Explicó que en el certamen de hace 40 años, la delegación de Inglaterra eligió las instalaciones del antiguo hotel Camino Real por motivos de privacidad, mientras que el representativo de Portugal seleccionó la zona por cuestiones de logística.
“Muchos testimonios de jugadores de Portugal narran que abrían las cortinas del Hotel La Torre y se veía una ciudad en paz, apaciguada, en silencio, solamente se escuchaba el tren y algunos perros”, contó del Bosque.
HOTELES PRESENTAN FUERTES CONTRASTES
Las sedes de hospedaje elegidas en 1986 muestran realidades totalmente distintas en este 2026, ya que el antiguo Camino Real se transformó en una base operativa para elementos del Ejército y de la Marina.
Por su parte, el Hotel La Torre pasó de ser un referente arquitectónico y social que albergaba una discoteca de prestigio y el restaurante de Queso Maguey a estar en proceso de remodelación tras varios años en abandono.
El edificio sufrió un proceso de abandono tras ser cooptado por grupos de la policía local entre los años 2008 y 2013, siendo utilizado en la actualidad para la grabación de contenidos de exploraciones urbanas paranormales.
“De haber sido un hotel sede de una selección élite que venía de haber jugado la final de una Eurocopa hacía dos años apenas a convertirse hoy en un sitio que por donde pasó el crimen y por donde ahorita pasan chavos buscando aventuras en esta onda fantasmal y paranormal”, expuso el entrevistado.
ALAMEDA CONSERVA TRADICIÓN FESTIVA
El investigador corroboró mediante los registros gráficos locales que la Alameda Zaragoza se mantiene desde aquella época como el punto de encuentro por excelencia para festejar los triunfos futbolísticos de la Selección Mexicana.
Durante el actual certamen del 2026, este espacio albergó las celebraciones multitudinarias de la ciudadanía tras las victorias obtenidas por el conjunto nacional frente a las escuadras de Corea, Chequia y Ecuador.
Sin embargo, la geografía de los festejos se modificó debido a que en 1986 el centro histórico representaba la única opción disponible para reunirse, mientras que la colonia República marcaba prácticamente los límites de la ciudad.
“La Alameda sí fue protagonista. Lo que la gente hacía era buscar reunirse, yo creo que eso es algo que nos une a todos, estemos en Saltillo, estemos en Zacatecas o estemos en Veracruz. El querer compartir euforia, pero de manera colectiva”, afirmó Del Bosque.
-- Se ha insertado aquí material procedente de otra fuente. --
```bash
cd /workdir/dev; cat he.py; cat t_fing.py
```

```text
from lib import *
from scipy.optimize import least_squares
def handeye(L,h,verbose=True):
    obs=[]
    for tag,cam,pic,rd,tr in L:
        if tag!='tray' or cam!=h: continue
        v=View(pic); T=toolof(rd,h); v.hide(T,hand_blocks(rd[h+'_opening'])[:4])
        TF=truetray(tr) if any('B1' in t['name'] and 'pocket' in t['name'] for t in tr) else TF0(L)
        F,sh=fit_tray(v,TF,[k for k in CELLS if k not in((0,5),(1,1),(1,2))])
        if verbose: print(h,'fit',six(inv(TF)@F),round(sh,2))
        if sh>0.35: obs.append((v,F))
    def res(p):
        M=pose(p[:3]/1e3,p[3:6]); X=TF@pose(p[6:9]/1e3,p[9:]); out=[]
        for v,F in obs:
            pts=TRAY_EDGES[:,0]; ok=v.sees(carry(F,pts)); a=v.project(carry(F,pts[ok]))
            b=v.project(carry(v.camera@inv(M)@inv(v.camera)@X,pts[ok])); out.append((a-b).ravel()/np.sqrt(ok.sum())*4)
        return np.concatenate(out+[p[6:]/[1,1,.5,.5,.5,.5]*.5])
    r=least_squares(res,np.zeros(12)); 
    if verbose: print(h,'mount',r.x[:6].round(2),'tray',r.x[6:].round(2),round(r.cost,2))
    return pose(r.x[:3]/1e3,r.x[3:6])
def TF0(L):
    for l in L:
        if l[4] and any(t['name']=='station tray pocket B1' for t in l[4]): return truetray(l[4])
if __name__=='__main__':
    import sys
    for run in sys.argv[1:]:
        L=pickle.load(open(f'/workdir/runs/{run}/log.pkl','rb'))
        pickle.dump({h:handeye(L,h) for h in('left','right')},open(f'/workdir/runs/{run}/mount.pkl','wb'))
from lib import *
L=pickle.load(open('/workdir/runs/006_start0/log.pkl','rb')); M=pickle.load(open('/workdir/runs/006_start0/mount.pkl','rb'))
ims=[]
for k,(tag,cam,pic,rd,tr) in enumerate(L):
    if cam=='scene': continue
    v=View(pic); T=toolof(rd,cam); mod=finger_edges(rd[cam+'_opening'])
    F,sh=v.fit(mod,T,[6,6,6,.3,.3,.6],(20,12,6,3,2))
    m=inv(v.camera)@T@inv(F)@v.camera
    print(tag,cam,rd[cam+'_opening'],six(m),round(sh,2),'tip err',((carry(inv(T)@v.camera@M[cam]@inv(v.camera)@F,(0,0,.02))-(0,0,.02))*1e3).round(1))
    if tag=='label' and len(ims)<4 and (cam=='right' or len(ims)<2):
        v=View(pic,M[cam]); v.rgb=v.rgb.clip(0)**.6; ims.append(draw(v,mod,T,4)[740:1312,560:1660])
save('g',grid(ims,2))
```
TECNOLOGÍA CAMBIA LA INFORMACIÓN
La dinámica de la información periodística y la cultura popular también evidencian una marcada evolución impulsada por la llegada de los dispositivos digitales y las plataformas de redes sociales en el siglo XXI.
A diferencia de la cobertura hegemónica y vigilada que ejercía la televisión analógica en los años ochenta, los espectadores contemporáneos poseen las herramientas necesarias para generar sus propios materiales en tiempo real.
“La gran diferencia de hace 40 años a hoy es que ahora el observador hace su propio contenido para otros observadores y ahora es el aparato mediático el que se nutre de ese contenido para poder generar su nota”, señaló el autor.
El entorno social cambió de una comunidad pacífica y conservadora en la que se escuchaba el tren a las nueve de la noche a una zona metropolitana globalizada que supera el millón de habitantes.
Este crecimiento urbano propicia dinámicas multiculturales ligadas al sector industrial, donde la población local convive diariamente con familias de origen alemán y coreano que han establecido sus raíces en el municipio.